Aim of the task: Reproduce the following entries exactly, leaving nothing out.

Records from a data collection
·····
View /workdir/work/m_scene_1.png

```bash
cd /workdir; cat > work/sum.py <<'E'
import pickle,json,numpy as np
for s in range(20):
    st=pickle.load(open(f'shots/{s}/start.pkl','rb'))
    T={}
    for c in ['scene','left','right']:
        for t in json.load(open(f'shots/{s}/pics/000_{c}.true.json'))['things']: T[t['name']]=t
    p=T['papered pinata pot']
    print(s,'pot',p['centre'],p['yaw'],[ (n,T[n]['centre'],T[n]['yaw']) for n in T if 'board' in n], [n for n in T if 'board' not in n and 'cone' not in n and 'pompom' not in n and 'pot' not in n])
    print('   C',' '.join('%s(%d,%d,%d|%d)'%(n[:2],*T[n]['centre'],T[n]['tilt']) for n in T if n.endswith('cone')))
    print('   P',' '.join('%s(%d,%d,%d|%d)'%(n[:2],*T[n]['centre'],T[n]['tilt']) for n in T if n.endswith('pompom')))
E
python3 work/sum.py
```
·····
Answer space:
View /workdir/work/m_scene_1.png

```bash
cd /workdir; cat > work/sum.py <<'E'
import pickle,json,numpy as np
for s in range(20):
    st=pickle.load(open(f'shots/{s}/start.pkl','rb'))
    T={}
    for c in ['scene','left','right']:
        for t in json.load(open(f'shots/{s}/pics/000_{c}.true.json'))['things']: T[t['name']]=t
    p=T['papered pinata pot']
    print(s,'pot',p['centre'],p['yaw'],[ (n,T[n]['centre'],T[n]['yaw']) for n in T if 'board' in n], [n for n in T if 'board' not in n and 'cone' not in n and 'pompom' not in n and 'pot' not in n])
    print('   C',' '.join('%s(%d,%d,%d|%d)'%(n[:2],*T[n]['centre'],T[n]['tilt']) for n in T if n.endswith('cone')))
    print('   P',' '.join('%s(%d,%d,%d|%d)'%(n[:2],*T[n]['centre'],T[n]['tilt']) for n in T if n.endswith('pompom')))
E
python3 work/sum.py
```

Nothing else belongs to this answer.